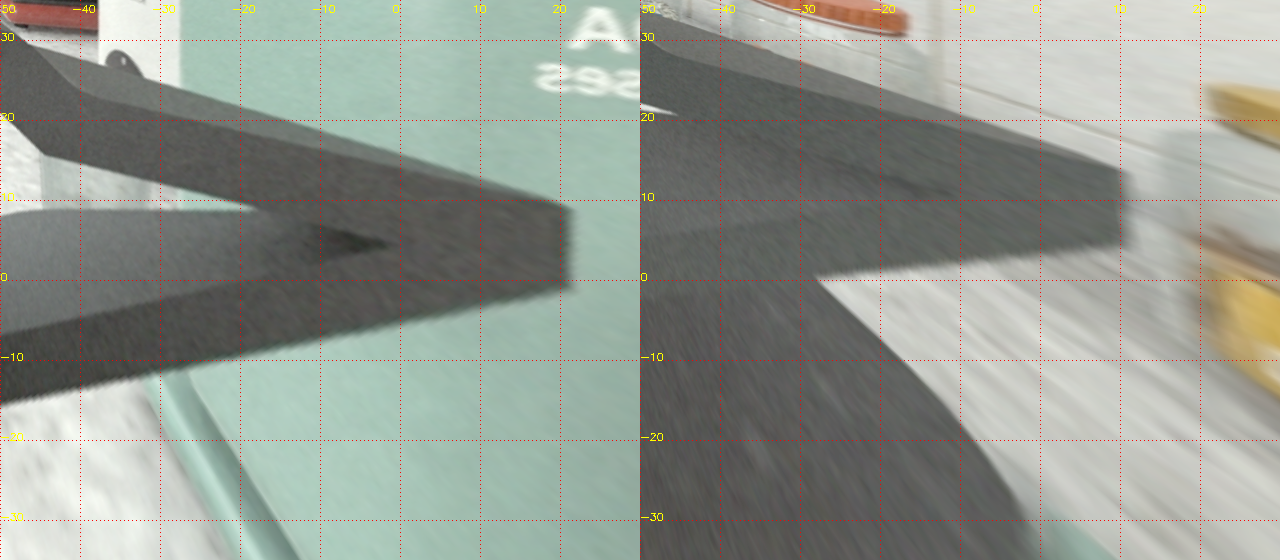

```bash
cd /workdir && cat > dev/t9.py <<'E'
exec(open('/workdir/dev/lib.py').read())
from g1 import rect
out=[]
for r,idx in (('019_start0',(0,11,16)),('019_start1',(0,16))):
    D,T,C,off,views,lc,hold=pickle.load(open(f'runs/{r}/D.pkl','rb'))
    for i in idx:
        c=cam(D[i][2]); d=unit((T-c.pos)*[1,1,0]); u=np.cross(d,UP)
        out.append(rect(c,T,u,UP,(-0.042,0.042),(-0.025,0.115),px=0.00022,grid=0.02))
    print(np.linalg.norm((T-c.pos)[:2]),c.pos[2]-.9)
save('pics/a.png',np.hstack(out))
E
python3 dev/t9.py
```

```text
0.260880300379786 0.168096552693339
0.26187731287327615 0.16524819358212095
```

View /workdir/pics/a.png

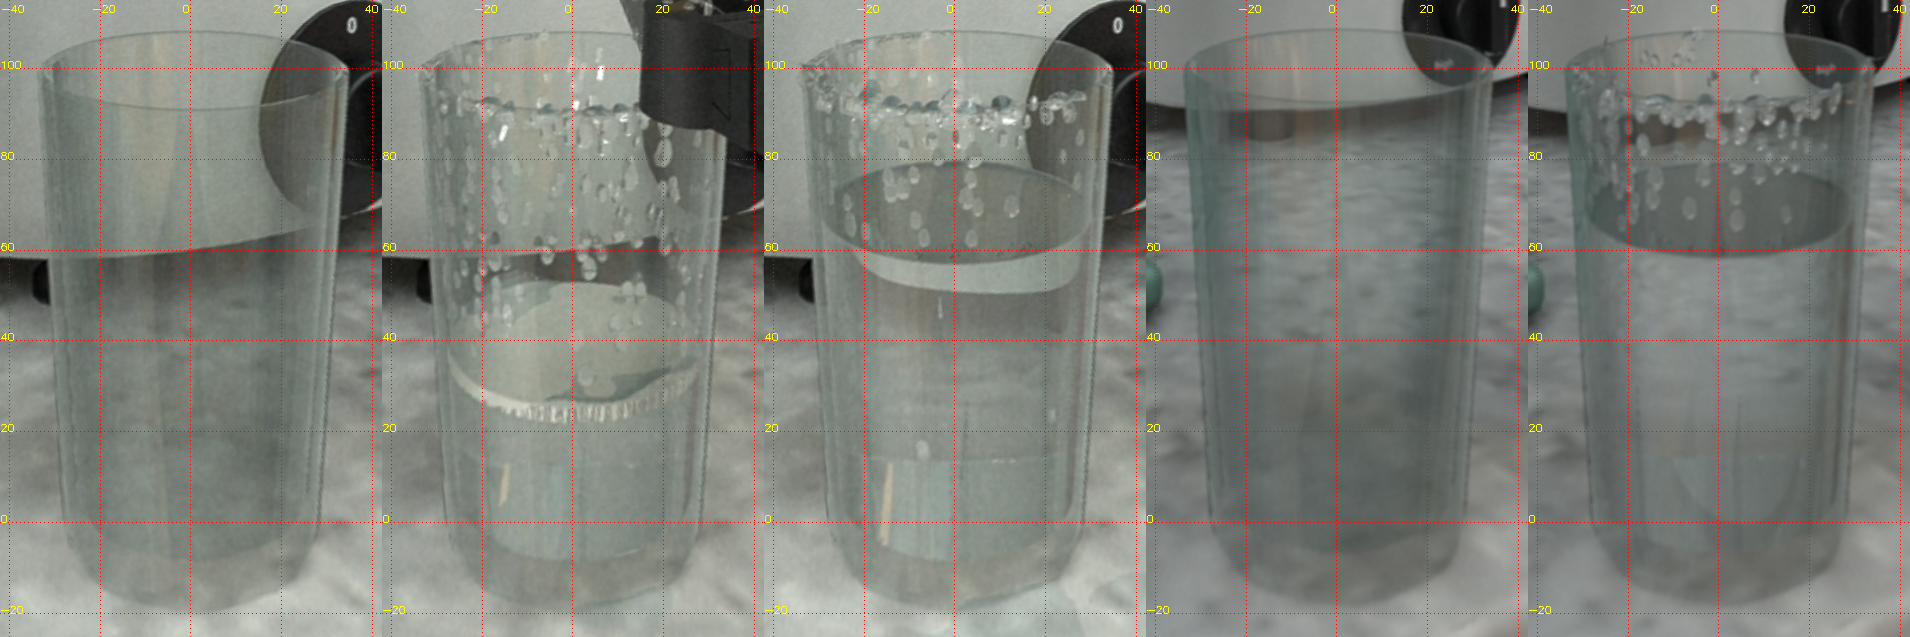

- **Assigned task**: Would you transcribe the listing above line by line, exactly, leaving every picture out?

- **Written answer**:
```bash
cd /workdir && cat > dev/t9.py <<'E'
exec(open('/workdir/dev/lib.py').read())
from g1 import rect
out=[]
for r,idx in (('019_start0',(0,11,16)),('019_start1',(0,16))):
    D,T,C,off,views,lc,hold=pickle.load(open(f'runs/{r}/D.pkl','rb'))
    for i in idx:
        c=cam(D[i][2]); d=unit((T-c.pos)*[1,1,0]); u=np.cross(d,UP)
        out.append(rect(c,T,u,UP,(-0.042,0.042),(-0.025,0.115),px=0.00022,grid=0.02))
    print(np.linalg.norm((T-c.pos)[:2]),c.pos[2]-.9)
save('pics/a.png',np.hstack(out))
E
python3 dev/t9.py
```

```text
0.260880300379786 0.168096552693339
0.26187731287327615 0.16524819358212095
```

View /workdir/pics/a.png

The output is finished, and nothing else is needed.